— Пью. Размышляю.
Я подошел и присел рядом, отодвинув шпагу. Вид мой был таков, что хоть пиши с меня аллегорию отчаянья.
— В такую холодную ночь? Погода не располагает к размышлениям на свежем воздухе — чересчур свежо.
— Жар души спасает. — Он странновато хихикнул. — Это славно, а?.. Жар внутри, рога снаружи. Как это там?..
И с лукавым видом продекламировал, время от времени прикладываясь к бутыли:
Я заерзал на скамейке. И не только от холода.
— Мне кажется, сеньор Рафаэль, вы приняли немного лишнего…
— Кто знает, что для человека лишнее, а что ему необходимо?
Поскольку я не нашелся, что на это ответить, мы некоторое время сидели молча. В свете фонаря капли воды на лице и волосах Косара блестели, как иней. Комедиант вдруг всмотрелся в меня повнимательней:
— Тебя, кажется, тоже томит какая-то забота?
Видя, что я не отвечаю, он протянул мне бутыль.
— Не такая помощь мне нужна, — понуро отвечал я.

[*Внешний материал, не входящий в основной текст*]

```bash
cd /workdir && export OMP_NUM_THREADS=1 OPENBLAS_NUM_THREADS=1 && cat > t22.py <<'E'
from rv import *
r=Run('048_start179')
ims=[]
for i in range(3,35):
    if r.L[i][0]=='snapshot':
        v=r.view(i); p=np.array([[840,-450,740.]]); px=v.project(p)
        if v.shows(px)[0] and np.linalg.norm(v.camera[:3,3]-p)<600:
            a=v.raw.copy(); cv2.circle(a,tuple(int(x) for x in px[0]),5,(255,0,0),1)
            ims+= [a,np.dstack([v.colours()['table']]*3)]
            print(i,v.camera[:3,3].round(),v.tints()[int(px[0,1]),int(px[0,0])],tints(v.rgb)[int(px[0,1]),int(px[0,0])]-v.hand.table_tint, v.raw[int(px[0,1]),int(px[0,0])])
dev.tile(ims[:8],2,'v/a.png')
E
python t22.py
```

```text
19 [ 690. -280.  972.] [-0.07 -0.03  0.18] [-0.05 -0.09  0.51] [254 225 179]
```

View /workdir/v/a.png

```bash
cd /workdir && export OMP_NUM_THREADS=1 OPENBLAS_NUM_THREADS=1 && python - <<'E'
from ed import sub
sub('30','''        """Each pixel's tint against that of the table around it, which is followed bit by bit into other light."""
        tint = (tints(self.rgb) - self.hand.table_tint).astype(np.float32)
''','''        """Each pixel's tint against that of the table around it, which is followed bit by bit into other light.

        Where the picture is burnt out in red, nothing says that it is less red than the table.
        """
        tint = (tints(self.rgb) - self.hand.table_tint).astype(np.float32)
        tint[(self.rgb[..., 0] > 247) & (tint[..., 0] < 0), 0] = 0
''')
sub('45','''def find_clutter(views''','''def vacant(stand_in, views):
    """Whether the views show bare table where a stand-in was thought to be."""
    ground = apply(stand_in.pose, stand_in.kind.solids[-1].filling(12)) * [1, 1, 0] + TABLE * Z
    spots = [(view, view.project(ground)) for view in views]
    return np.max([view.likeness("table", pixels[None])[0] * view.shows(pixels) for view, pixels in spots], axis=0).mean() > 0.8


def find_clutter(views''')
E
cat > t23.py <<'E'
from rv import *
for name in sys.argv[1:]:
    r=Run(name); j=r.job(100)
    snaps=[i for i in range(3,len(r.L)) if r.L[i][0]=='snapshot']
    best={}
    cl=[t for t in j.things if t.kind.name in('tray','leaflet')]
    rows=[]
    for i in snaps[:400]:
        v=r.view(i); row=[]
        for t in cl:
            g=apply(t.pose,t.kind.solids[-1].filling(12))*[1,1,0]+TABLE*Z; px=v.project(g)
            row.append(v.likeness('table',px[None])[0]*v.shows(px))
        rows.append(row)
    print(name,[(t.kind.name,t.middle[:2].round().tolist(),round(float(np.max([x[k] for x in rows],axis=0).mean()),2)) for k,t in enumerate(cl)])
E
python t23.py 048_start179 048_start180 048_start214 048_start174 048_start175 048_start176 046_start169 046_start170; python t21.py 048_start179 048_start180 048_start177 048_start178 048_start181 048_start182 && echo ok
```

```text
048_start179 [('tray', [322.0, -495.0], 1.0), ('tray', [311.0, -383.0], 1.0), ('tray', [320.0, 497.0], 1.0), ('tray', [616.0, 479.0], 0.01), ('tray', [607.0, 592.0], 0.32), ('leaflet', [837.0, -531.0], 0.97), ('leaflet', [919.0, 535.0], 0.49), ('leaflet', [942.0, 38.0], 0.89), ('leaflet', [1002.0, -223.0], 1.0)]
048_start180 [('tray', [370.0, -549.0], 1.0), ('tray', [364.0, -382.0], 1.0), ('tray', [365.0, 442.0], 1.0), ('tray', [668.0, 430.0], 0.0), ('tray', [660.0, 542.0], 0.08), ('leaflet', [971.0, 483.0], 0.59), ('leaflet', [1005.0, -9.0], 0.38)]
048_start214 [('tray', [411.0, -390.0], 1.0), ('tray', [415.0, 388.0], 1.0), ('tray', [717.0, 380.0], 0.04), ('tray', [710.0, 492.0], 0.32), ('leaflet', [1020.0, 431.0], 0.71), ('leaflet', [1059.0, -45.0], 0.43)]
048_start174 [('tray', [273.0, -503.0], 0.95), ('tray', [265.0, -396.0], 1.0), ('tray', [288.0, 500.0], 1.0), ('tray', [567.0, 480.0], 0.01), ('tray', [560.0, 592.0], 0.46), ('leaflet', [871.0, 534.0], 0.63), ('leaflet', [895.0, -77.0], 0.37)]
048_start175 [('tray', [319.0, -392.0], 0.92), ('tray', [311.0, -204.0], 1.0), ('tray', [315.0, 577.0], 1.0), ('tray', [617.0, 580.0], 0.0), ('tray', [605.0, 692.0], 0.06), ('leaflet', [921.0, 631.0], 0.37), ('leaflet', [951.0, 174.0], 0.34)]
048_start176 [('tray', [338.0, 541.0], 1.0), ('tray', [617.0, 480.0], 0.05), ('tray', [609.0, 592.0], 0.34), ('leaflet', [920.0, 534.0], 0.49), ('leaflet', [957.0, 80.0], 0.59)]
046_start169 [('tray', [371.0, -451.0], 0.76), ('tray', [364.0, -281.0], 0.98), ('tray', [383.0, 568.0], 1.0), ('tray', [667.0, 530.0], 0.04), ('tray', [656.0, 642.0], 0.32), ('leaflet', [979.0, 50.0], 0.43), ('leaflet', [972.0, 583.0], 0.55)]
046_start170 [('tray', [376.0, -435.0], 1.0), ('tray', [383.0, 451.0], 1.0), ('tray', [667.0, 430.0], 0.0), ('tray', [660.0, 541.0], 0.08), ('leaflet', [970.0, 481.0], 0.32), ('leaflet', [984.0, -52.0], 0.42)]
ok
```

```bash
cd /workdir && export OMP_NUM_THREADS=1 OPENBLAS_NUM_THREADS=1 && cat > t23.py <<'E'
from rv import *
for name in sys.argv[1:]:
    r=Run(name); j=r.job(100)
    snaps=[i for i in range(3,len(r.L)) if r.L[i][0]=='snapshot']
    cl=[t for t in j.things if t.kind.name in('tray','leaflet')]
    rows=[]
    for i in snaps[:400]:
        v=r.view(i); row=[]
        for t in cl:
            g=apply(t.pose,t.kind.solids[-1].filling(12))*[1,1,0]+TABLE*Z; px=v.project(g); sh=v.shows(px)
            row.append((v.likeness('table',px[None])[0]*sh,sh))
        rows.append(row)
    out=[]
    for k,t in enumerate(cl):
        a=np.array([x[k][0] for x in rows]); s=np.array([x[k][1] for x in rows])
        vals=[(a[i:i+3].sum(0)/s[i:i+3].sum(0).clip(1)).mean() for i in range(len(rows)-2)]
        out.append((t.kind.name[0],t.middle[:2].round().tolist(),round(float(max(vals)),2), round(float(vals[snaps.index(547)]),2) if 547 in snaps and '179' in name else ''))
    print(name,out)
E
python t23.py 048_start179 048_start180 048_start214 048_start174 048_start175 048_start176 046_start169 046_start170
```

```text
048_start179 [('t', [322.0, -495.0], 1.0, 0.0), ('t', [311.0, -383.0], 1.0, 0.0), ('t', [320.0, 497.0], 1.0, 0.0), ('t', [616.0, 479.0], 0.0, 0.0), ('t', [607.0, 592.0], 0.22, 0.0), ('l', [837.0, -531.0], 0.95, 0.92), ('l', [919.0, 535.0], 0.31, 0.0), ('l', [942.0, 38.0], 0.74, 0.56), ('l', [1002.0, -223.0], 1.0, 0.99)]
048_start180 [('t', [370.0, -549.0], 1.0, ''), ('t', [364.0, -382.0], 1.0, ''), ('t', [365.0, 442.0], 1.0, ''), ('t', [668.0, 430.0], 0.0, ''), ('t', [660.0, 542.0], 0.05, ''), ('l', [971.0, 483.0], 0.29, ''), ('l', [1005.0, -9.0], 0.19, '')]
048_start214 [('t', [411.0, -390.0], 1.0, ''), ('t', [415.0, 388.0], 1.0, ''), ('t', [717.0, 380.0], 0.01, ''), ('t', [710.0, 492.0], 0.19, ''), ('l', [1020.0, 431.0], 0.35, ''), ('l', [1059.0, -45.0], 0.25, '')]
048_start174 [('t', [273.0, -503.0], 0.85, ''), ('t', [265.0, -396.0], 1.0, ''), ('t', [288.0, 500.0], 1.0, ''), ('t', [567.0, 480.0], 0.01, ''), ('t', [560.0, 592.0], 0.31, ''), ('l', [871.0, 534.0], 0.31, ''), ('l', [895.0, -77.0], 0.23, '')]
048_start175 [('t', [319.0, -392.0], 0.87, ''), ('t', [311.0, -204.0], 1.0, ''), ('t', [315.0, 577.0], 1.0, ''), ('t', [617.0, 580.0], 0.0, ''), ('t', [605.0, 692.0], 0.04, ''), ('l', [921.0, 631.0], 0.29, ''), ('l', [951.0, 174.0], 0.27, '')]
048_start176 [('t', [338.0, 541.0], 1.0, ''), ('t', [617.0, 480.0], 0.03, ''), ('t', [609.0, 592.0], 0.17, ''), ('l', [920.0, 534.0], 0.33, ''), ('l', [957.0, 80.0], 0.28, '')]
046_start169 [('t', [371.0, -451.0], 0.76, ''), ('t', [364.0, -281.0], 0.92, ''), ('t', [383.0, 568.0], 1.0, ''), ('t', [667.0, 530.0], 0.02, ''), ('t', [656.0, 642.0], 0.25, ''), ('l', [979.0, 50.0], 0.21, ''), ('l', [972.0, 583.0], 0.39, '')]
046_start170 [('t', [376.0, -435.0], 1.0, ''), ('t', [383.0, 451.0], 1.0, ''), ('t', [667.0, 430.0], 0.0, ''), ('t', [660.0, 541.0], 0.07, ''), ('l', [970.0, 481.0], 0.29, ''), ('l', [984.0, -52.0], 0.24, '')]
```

Он значительно, с философским глубокомыслием покивал, оглаживая свои германского образца бакенбарды. Потом поднес горлышко к губам, и раздалось звонкое бульканье.
— От вашей супруги нет вестей?
Он мрачно и мутно покосился на меня, не опуская бутылку. Пристроил ее рядом на скамью и, вытирая усы тылом ладони, ответил:
— У моей супруги — своя жизнь. В этом есть и определенные выгоды, и кое-какие неудобства.
Он открыл рот и поднял палец, явно намереваясь снова что-то прочесть. Но мне было совсем не до стихов.
— Ее хотят использовать против короля, — сказал я.
Косар замер с открытым ртом и воздетым перстом.
— Не понимаю…
И это прозвучало почти как мольба о том, чтобы и дальше ничего не понимать. Но меня, что называется, достали — и он со своим винищем, и холод, и грызущая мне спину боль.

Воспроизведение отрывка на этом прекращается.